Indústria da carne também culpa a eletricidade e o gás

O top dos produtos com maiores subidas é liderado pelas viagens de avião, cujos preços praticamente duplicaram de preço (mais 101,4%) nos voos internacionais entre fevereiro e agosto. Para este salto há vários fatores a considerar. A começar pelo fim gradual das restrições de viagens e a retoma em força do setor e do turismo pós-pandemia, mas também o efeito sazonal que faz com que as viagens sejam mais caras na época alta de procura. A aviação é também um dos setores mais expostos à escalada do preço dos combustíveis, neste caso do jetfuel.

Produtos cujos preços mais pesaram para a inflação no período da guerra da Ucrânia

Outro dos protagonistas dos aumentos de preço nos seis meses de guerra são os óleos alimentares cujos preços subiram 36%. Este foi um dos produtos que mais disparou com o impacto da invasão na Ucrânia, que é um grande produtor de girassóis.

A carne também sofreu um dos maiores aumentos — 25% nas aves e 23,4% no porco. E neste caso também a eletricidade (e o gás natural) são apontados como responsáveis pelo agravamento dos custos de produção e dos preços cobrados. Em comunicado, a Associação Portuguesa dos Industriais de Carnes alertou para a “situação incomportável das indústrias de carne face ao aumento do preço de energia elétrica e do gás que se praticam atualmente em Portugal”.

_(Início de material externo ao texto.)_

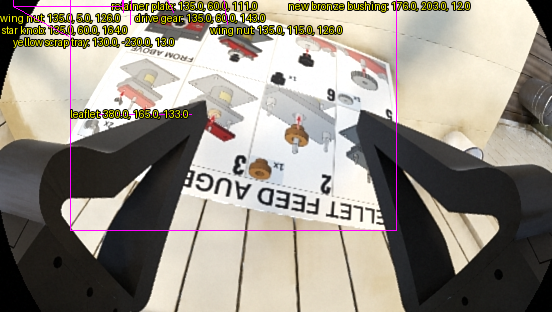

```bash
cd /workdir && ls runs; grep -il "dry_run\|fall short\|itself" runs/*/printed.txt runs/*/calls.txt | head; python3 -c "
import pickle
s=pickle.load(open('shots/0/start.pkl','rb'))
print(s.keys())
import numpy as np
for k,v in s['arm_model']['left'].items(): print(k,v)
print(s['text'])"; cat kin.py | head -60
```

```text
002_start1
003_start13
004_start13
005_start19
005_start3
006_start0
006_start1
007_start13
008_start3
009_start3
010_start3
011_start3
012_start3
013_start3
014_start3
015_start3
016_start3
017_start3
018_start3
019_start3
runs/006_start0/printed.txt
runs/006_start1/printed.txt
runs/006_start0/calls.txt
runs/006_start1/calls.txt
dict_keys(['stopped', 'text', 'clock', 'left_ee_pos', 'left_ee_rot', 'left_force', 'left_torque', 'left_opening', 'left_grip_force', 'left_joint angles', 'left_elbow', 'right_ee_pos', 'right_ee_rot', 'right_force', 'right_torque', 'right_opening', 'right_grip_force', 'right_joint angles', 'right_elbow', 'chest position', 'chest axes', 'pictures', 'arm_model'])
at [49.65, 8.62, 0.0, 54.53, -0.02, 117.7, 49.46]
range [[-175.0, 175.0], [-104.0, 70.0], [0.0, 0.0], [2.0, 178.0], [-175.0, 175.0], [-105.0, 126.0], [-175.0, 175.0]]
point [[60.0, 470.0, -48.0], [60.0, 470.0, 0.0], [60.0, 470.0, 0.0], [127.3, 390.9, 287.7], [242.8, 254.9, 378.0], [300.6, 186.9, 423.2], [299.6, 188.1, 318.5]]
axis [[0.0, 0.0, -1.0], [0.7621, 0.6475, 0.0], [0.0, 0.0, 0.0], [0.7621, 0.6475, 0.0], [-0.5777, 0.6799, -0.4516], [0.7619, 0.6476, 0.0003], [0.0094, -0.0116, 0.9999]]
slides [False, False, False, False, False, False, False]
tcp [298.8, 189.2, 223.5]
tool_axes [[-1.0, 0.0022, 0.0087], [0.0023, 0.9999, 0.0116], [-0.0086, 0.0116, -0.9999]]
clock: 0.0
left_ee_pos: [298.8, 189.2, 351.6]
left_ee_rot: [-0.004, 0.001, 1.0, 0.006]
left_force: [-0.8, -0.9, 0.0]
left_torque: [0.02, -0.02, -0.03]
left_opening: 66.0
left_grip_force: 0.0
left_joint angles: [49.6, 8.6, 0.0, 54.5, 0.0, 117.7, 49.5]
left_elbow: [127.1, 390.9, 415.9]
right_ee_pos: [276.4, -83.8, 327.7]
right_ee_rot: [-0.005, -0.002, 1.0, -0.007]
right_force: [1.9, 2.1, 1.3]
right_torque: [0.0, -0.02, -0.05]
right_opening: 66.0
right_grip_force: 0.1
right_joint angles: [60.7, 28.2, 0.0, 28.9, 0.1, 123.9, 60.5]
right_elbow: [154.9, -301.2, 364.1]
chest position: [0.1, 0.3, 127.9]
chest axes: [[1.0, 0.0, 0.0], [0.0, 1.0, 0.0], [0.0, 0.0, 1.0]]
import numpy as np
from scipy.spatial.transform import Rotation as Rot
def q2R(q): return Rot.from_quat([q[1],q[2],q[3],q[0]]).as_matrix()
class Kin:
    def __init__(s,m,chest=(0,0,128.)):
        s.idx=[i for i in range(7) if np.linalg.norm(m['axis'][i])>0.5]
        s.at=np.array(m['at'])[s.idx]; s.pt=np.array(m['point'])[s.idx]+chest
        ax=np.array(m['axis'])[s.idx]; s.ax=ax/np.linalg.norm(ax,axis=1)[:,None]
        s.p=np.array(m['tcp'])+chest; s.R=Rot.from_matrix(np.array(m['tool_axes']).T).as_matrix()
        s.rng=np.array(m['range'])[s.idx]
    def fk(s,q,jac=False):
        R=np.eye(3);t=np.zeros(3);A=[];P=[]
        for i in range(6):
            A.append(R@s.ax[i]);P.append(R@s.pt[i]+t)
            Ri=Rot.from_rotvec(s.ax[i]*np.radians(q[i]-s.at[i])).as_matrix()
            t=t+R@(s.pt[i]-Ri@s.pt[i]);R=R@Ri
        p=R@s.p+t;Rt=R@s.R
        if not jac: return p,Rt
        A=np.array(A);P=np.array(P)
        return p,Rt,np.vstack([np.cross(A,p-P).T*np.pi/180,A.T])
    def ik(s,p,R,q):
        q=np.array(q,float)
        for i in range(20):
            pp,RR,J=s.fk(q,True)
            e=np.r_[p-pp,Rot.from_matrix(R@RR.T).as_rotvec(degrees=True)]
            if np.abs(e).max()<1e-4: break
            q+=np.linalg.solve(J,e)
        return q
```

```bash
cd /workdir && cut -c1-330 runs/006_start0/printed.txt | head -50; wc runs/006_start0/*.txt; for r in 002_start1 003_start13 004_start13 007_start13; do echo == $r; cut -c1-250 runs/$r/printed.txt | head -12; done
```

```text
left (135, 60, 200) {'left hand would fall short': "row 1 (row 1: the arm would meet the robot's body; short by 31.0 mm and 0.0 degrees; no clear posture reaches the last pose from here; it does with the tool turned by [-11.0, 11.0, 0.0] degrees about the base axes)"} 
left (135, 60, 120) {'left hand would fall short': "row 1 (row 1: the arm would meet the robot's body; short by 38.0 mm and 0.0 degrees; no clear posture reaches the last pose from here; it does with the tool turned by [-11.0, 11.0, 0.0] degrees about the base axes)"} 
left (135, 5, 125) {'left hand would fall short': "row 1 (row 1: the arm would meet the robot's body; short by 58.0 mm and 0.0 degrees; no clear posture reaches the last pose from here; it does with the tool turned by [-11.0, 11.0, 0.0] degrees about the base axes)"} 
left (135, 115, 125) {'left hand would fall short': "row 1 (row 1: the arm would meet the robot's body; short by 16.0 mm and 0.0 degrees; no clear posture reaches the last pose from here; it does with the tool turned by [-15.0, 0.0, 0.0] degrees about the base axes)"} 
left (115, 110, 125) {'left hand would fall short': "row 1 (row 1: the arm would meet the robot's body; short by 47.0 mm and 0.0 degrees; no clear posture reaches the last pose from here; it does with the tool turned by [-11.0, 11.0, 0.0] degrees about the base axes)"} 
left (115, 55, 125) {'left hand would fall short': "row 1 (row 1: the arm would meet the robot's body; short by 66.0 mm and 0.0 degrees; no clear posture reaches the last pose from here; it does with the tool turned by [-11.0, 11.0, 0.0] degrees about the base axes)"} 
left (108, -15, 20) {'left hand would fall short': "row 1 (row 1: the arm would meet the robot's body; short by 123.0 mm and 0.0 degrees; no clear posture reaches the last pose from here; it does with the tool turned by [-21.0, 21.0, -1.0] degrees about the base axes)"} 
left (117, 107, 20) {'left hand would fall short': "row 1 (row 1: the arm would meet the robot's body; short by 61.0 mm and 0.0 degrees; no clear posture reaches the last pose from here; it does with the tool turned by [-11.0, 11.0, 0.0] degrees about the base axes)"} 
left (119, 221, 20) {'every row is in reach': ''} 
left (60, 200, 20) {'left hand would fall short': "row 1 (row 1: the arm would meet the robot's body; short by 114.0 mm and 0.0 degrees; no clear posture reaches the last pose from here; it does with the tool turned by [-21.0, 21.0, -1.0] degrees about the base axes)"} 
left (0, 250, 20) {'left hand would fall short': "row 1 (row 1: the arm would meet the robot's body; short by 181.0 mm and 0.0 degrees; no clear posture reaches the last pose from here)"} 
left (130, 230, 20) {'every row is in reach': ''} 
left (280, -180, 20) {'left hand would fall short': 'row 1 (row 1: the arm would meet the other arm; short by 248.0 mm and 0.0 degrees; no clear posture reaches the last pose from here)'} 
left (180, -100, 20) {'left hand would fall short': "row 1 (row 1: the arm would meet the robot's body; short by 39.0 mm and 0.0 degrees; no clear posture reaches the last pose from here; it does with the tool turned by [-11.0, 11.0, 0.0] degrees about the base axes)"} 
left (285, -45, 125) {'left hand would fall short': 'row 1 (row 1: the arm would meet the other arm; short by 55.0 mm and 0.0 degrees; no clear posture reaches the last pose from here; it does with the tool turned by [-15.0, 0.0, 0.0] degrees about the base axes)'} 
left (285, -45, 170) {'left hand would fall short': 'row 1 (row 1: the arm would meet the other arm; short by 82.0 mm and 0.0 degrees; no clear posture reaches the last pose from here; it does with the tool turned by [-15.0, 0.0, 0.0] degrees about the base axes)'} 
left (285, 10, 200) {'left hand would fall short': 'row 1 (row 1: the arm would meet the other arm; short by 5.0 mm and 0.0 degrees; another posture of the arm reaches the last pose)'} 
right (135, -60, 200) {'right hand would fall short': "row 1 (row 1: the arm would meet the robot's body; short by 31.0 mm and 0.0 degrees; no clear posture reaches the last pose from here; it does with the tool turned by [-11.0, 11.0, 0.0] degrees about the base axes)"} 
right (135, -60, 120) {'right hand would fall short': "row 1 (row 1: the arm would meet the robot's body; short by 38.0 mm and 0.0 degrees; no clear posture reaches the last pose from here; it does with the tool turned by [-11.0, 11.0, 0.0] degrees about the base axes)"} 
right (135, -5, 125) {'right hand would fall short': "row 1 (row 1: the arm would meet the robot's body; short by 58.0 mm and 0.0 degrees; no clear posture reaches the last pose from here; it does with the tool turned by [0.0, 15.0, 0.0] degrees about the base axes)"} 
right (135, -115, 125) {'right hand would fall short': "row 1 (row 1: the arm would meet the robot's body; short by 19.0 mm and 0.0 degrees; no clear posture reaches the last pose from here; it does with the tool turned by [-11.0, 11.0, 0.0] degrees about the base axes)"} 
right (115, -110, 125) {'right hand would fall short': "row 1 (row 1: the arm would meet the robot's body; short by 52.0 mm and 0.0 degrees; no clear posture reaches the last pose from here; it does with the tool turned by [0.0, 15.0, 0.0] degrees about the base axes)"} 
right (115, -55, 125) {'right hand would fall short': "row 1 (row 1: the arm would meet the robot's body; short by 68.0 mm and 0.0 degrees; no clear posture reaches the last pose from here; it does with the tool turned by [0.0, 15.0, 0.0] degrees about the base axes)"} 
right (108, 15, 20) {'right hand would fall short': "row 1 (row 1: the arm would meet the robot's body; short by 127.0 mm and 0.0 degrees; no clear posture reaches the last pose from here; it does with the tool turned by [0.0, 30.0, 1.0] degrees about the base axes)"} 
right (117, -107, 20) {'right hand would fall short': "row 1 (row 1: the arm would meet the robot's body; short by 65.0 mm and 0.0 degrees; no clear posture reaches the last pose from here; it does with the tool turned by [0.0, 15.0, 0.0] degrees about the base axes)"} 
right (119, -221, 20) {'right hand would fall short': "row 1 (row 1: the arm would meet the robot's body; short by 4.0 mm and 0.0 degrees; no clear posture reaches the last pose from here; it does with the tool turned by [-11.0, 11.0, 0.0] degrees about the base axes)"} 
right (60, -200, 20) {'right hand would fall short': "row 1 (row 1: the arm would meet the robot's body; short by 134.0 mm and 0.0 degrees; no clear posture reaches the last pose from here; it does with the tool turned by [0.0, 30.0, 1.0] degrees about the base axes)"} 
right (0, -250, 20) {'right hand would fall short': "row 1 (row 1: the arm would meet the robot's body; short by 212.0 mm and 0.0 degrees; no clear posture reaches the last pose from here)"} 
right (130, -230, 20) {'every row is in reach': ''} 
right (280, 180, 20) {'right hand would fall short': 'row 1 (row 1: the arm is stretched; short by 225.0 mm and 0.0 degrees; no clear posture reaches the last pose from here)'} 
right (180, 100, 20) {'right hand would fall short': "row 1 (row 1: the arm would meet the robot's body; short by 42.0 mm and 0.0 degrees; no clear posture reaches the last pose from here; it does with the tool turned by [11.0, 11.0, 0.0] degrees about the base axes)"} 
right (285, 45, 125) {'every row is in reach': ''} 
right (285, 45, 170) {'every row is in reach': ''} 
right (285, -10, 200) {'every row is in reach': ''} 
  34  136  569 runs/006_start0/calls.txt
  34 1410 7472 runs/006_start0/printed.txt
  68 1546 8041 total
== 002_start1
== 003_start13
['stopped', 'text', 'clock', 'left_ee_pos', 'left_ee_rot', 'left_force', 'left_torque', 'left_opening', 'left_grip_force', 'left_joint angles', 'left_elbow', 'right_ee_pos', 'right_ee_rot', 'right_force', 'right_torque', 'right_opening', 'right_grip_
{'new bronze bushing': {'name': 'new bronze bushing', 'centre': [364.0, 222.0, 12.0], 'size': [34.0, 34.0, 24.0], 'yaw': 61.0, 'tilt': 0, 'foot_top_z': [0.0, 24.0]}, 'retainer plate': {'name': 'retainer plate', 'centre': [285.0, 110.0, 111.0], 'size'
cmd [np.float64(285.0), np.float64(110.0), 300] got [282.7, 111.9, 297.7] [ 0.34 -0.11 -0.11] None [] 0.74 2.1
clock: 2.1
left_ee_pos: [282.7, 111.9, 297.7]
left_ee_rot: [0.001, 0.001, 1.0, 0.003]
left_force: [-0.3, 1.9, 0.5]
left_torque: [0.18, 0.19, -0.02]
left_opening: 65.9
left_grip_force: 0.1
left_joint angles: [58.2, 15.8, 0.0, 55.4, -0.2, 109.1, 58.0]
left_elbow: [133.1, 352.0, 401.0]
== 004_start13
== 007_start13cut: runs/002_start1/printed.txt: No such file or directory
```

A fatura da eletricidade destes industriais tem sofrido agravamentos entre 0s 150% e os 261% e no gás natural os custos chegam a ser quatro vezes maiores. “Este aumento de energia tem um enorme impacto na atividade dos nossos associados, indústrias de carne, e uma vez que a energia poderá ser o único fator de produção onde o Estado pode intervir diretamente” a associação diz que “é fundamental a promoção pelo Estado de medidas de apoio” tal como fez para outros setores e à semelhança do que sucedeu na vizinha Espanha.